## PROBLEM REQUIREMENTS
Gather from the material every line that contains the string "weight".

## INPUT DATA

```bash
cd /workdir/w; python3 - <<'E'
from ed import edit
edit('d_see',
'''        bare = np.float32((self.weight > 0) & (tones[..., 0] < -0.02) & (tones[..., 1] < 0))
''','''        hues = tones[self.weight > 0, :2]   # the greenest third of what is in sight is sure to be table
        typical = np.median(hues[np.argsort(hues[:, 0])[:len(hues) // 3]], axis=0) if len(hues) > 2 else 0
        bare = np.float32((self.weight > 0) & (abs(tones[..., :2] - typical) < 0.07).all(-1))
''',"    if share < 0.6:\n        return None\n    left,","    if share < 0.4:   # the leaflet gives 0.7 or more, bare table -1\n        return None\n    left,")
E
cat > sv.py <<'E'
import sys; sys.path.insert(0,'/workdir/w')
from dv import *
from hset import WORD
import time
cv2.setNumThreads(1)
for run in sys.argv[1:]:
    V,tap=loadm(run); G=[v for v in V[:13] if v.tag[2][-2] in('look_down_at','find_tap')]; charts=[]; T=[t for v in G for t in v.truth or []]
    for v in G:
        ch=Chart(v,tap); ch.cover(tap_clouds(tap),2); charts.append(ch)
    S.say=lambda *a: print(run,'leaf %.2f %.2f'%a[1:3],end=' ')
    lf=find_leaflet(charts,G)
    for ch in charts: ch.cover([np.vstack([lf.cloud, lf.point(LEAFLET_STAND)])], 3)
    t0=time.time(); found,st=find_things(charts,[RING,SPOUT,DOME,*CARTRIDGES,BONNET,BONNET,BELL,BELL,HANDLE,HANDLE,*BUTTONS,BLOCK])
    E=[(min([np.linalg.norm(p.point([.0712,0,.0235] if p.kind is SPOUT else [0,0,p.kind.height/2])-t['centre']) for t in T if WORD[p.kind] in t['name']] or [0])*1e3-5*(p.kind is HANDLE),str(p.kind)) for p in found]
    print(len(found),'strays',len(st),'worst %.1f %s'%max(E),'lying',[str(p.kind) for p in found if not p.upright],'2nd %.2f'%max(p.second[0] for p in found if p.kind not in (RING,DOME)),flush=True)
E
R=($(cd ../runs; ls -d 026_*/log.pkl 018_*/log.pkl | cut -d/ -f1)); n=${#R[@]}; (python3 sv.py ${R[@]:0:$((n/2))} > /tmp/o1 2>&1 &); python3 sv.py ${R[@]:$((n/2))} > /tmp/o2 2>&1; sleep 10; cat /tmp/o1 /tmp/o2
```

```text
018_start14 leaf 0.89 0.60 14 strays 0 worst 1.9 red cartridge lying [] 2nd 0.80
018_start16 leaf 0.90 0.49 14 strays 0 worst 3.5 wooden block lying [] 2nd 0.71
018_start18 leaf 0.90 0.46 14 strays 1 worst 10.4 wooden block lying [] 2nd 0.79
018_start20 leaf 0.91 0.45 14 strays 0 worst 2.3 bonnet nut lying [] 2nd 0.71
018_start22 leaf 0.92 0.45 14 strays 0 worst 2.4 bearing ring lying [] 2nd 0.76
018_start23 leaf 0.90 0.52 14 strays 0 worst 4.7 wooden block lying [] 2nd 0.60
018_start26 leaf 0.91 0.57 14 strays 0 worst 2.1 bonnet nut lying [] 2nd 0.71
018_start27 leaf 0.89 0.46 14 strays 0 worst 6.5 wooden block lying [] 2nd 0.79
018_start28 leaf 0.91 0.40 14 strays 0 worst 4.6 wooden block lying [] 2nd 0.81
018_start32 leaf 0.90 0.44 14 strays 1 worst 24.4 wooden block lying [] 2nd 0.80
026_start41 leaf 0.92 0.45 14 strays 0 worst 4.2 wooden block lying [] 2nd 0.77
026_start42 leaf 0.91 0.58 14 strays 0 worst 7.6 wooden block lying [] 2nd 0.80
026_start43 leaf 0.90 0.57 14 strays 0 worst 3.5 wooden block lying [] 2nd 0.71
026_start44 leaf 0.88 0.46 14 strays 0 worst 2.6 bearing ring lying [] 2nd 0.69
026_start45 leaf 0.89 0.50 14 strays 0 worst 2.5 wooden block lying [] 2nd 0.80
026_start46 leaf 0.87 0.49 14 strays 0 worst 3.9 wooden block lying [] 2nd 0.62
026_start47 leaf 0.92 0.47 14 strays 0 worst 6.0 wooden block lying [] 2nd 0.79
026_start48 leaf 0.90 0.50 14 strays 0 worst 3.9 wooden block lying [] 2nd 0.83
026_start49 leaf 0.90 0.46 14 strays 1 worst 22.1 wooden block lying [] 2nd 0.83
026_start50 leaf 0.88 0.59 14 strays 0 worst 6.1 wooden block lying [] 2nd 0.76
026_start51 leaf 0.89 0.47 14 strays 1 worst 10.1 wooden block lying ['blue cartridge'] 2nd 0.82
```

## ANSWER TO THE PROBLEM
'''        bare = np.float32((self.weight > 0) & (tones[..., 0] < -0.02) & (tones[..., 1] < 0))
''','''        hues = tones[self.weight > 0, :2]   # the greenest third of what is in sight is sure to be table
        bare = np.float32((self.weight > 0) & (abs(tones[..., :2] - typical) < 0.07).all(-1))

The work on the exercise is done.